万博は5年に1回開催され、自国開催までに5年の準備期間がある。通常春から秋の開催だが、ドバイは気候を考慮して秋から春の開催としたため、そもそも半年の遅れ。さらにコロナ禍の1年延期で計1年半の遅れとなり、実質準備期間は3年半となった。また、ドバイ博はコロナ禍での開催であったために日本からの訪問者が少なかったことから、多くの国民やマスコミが万博とは何かをよく知らないまま2025年万博の準備を進めていくこととなった。

―コロナ禍以降の経済状況・サプライチェーンの変化―

コロナ明け後も就労者が戻らず人の確保が困難。サプライチェーンの変化などによる物価高騰や、電気資材調達困難で電設事業者が工事を受注できない、といった状況が生まれた。2023年11月頃、会場建設費予算を1,850億円から2,350億円に、運営費809億円を1,160億円に引き上げた。東京オリ・パラには総額2兆円を要したが、今回は会場建設費2,350億円、運営費約1,000億円でトータル約3,500億円。桁が違うのだが、メディアからは予算引き上げばかりが取り上げられた。2024年4月に国や地元自治体が年度予算を確保した後に、非難の声は減少した。

―経済効果―

経産省は約2.9兆円の経済効果、大阪府は1.6兆円。民間のシンクタンク試算では全国で2.7兆円。6カ月184日間も開催するので経済効果も大きい。

―実際の来場者の傾向(個人的な印象)―

当初の入場者は、招待客や議員なども含めたお客様としての来場者が多く来訪。GWまでは首都圏の来場者が多かったよう。GW以降は大阪や関西圏のシニア層が、平日を含め、たくさん来場している。来場者が増えるにつれ評判も上昇。万博は終盤に向けて来場が増える傾向にある。夏休みに入り、秋に向けて、と今後人出が増えることが想定され、協会も対応策を取っていくこととなる。

◎大阪・関西万博の見どころ

―いのち輝く未来社会のデザイン―

未来社会の実験場として、随所でワクワクする体験ができる。158の国と地域、7つの国際機関が参加。参加国も未来に向けて何を打ち出そうかと本気で取り組んでいる。
約120の建物は建築を見るだけでもユニーク。海外パビリオンで食事もでき、万博にくるだけで世界旅行ができるところも魅力。

―シンボル:大屋根リング―

世界最大の木造建築物としてギネス認定された。多様でありながらひとつの概念を表すシンボル。貫(ヌキ)接合は神社仏閣で使われてきた古い工法で、木の良さを打ち出している。30mの幅があり、雨対策は風向きによるが、暑さ対策としては日陰となり、海沿いの風も吹くので涼しく、リング下は癒しの場所として好評を得ている。低いところで12m、高いところで20m。コンパクトに会場が見下ろすことができ、リングの上から見る景色は素晴らしい。
一周2キロを3つに分け、会場内工区と同じゼネコン(竹中、大林、清水建設)が担当したが、素晴らしいリングを作っていただいた。ちなみに最終工程で接合の必要があるわけで、よく見ると接合部分が判る場所もある。

◎パビリオンの見どころ

例:日本館
インダストリアルデザイナーで、東京オリ・パラの聖火台をデザインした佐藤オオキさんが総合プロデュース。循環がテーマ。モノを創りだし、ゴミになり、そのゴミからエネルギーや水を作り、その水から微生物を介してプラスチックや油といった素材を作る過程をリアルに見せている。
例:サウジアラビア館
次の2030年開催国として気合が入っている。国を開く目標が決まり、その延長線上で万博誘致も決まった。中東初の開催国としてドバイ万博が大成功したので、兄貴分であるサウジも負けてはおられずといった感で、今回も文化や価値観を打ち出している。

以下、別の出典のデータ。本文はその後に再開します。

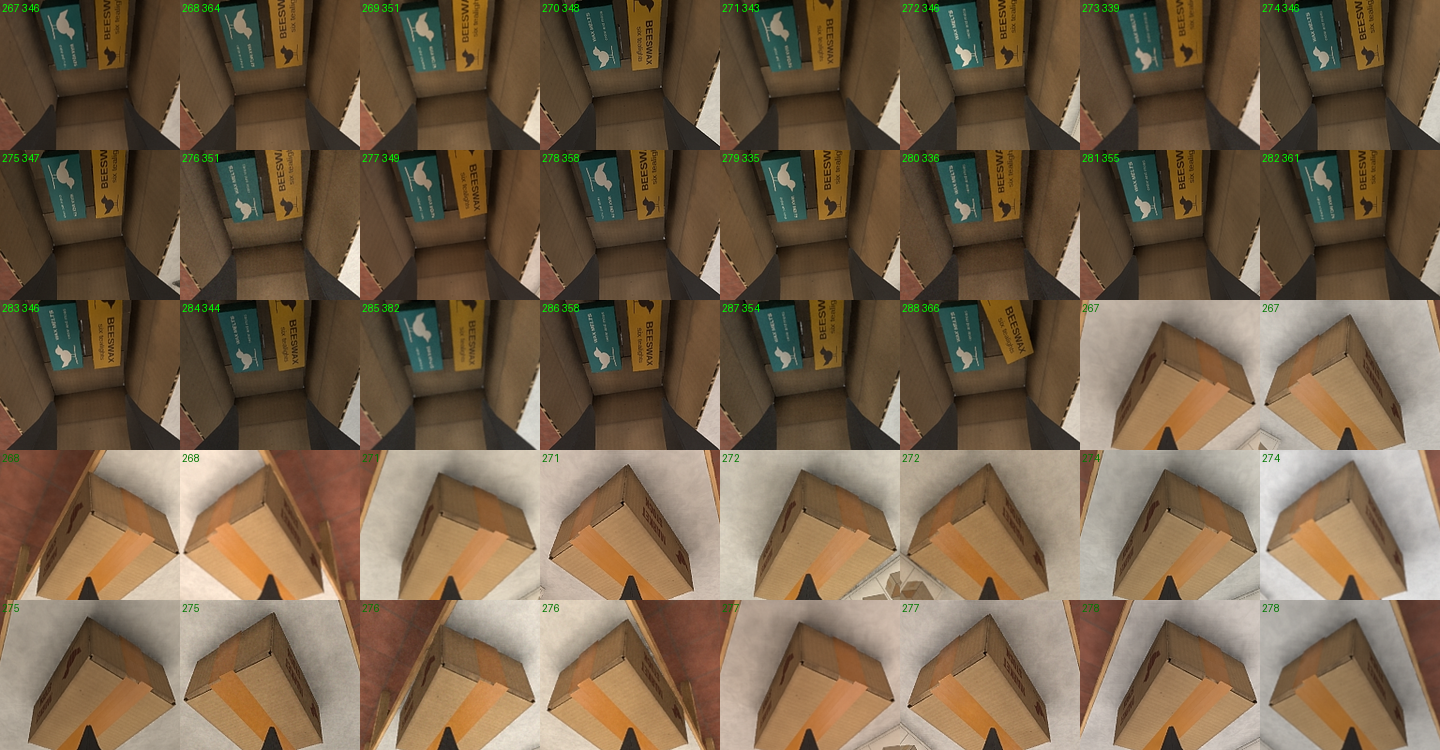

その他、詳細な配布資料に添って各館の特長や魅力を説明いただき、講演を終えた。

【質疑応答】

<質問1>
会場が広く日陰も少ないように感じるが、高齢の親を連れていく時の対策はあるか。

<回答1>高齢者用に相当数の車いすを用意している。公共交通機関で来場し、会場内で車いすを利用していただける。歩けるところは歩いていただければよい。特に海外パビリオンなど、車いすやベビーカー利用者が優先入館できるメリットを活用できる。
また、各パビリオンの入口は大屋根リングのすぐ内側に置く設計にしている。中国など中央区域のパビリオンは無理だが、基本はリング内を通行し、各パビリオン前から入館することで暑さを避けられる。その他、日傘を貸し出すなど各パビリオンも対応している。

<質問2>
準備段階のご苦労から現状までを丁寧にお話いただき、感謝している。万博を今後の大阪経済や日本経済の発展に役立てたいと考えている。また、空飛ぶ車ではご心配おかけしたが、早ければこの週末からデモ飛行を再開できる目途となっている。
質問は、前例のドバイ万博をどのようにレビューして今回の万博に臨まれたかを伺いたい。

<回答2>
ドバイと今回は立地条件や環境がかなり異なる。その前のミラノも同様で、万博を機に交通インフラを備えた新しい街を作り、その後も継続使用する方針だったが、大阪・関西万博は、閉会後は更地にして返却し、人の居住地域にはできないという点が大きく異なる。
また、ドバイ万博の終了後、開幕まで3年半しかなく、十分なレビューができないまま準備をスタートした。ミラノや上海もレビューはしたが、同様に基本的状況が異なる。
ドバイではUAEが建てた建物の多くが残っているが、例えば、大屋根リングはどこを残して、どう使うのか、これから知恵を出していく。民間事業者に手を挙げてもらい、活用を検討する。本来は、開業前に十分議論し、候補者がどう投資し、どう活用するかを事前に議論できればよかったが、時間の制約があった。今後、閉幕までの3カ月で検討するが、良いプランが出て、それを組み入れた跡地開発に取り組めることを期待している。IRの開業もあり、エンターテイメントで集客できる島、という今後の新しい概念にも期待するところ。

<質問3>
詳しいご説明を有難うございました。私自身、既に8回会場を訪れ、パビリオンも残り6つを残すのみだが、万博の大成功を確信している。その中で感じる2つの改善点は、Wi-Fiが通じないエリアについて。デジタルをテーマとする会場としてインバウンド来場者の便を考えると残念。2点目は、会場には立ち入り禁止の場所があるが、案内図には記載されていない。場所を明記しておけば場内移動に便利になると感じるが、如何か。

<回答3>
かなり効率的に回られたと驚いている。多くを体験した方の感想を直接伺えることは有難い。Wi-Fiは、正直十分な経費をかけていない結果と言えるかもしれないが、一方で、訪日客の要望や苦情はあまり届いていない。外国客の楽しみ方として、入場パスで入り、自由に楽しんでいる人が多いのかもしれない。
立ち入り禁止区域とは各館の裏側にある管理道路、裏動線のことと思う。その地域を案内マップに表示した方が便利ではないかというご意見、参考にさせていただく。